Sunday 10 April 2011

The Dragonfly Pool - Eva Ibbotson

There is a great deal of the author in this book and it clearly draws on her own memories of the period leading up to the Second World War. Her father was a physiologist and the central character has a father who is a doctor. Ibbotson went to Dartington Hall School, which has transferred itself to the book as Delderton Hall. Bergania, the small European country that features in the book is not unlike parts of Austria, from which Ibbotson originated.

This reliance on her own experience allows Ibbotson to draw a compelling and realistic backdrop to a simple and powerful tale about friendship. True, it is aimed at a readership just reaching double figures, and once or twice points out things that an adult reader will long since have understood, but that does not hurt the book in any way. It does not talk down to its readers, it never breaks off a well paced story to fill in background detail, and it relishes the portraits it paints of the characters involved.
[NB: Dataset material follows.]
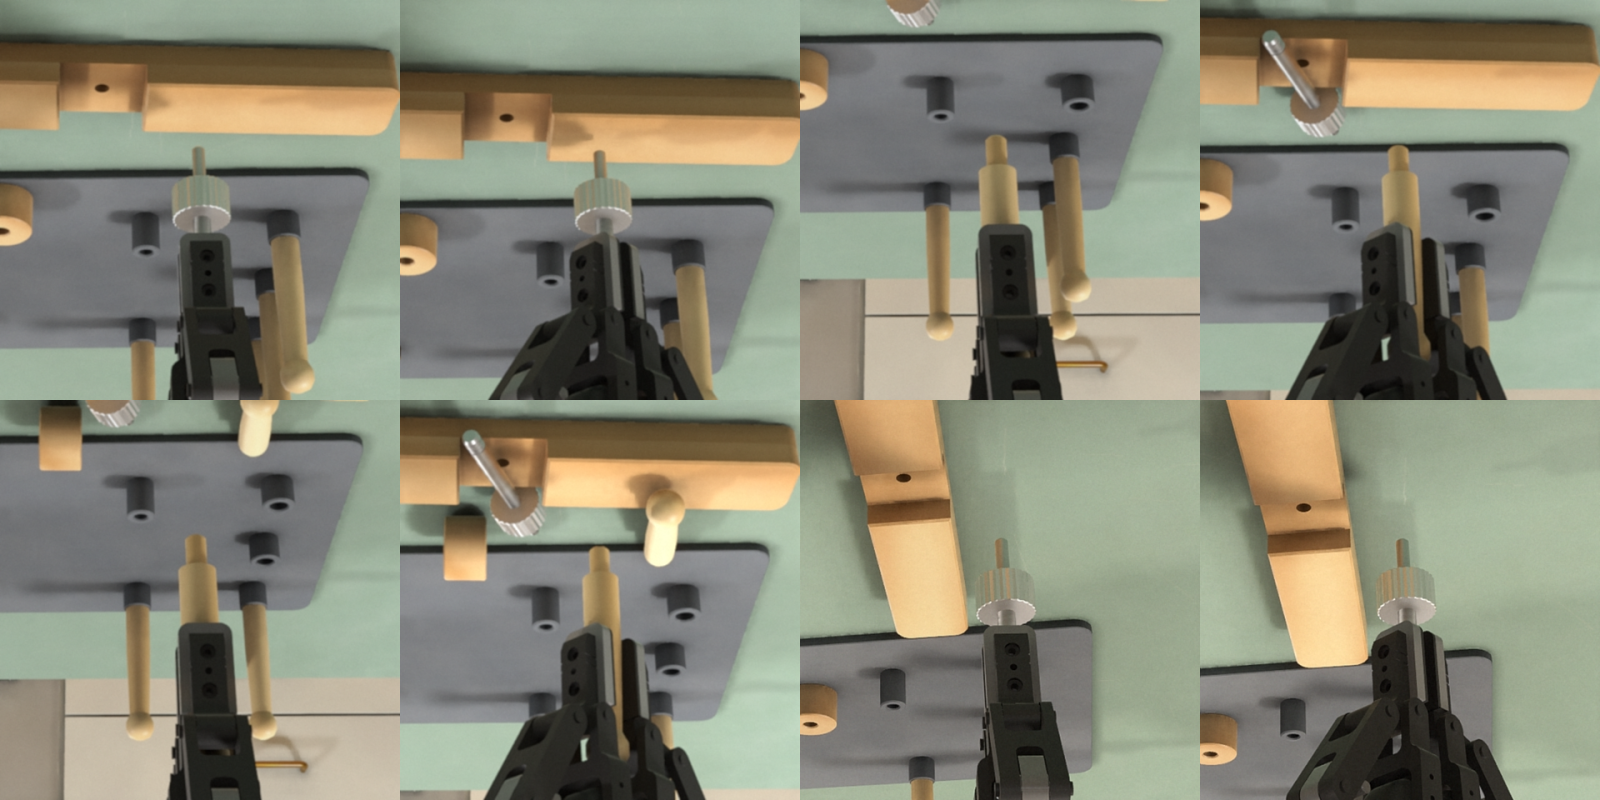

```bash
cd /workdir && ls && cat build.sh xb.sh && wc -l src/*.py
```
Tally, a young London girl is offered a scholarship to a school in Devon. Although she does not want to leave her father and aunts, she reluctantly agrees to go and soon discovers that not all private schools are the same. Delderton is a progressive school and there she blossoms. As a person whose only worries are for other people she is the driving force behind a cultural visit to a Europe on the brink of war and aids the escape of a prince from a country about to be overrun by the German army. Back in England they discover that fascists can be found in all walks of life and the prince must escape once again.

This manages to be an exciting story with welcome overtones of the anarchic humour of her ghost books. The characters are broadly sketched, yet have a core of realism that prevents them becoming grotesque. And it is packed with an impassioned view of the world that argues for the kind of education and upbringing that is all too often dismissed, especially by people who have no real knowledge of education. Yet that is never a lecture. Rather it forms an essential part of the story.

I can heartily recommend this to all adults, and especially those with children as it is not only a good read in its own right but comes from an author who can provide a bridge from the fantastical (do read her ghost books if you haven’t yet) to the magical in the everyday and sometime grim real world.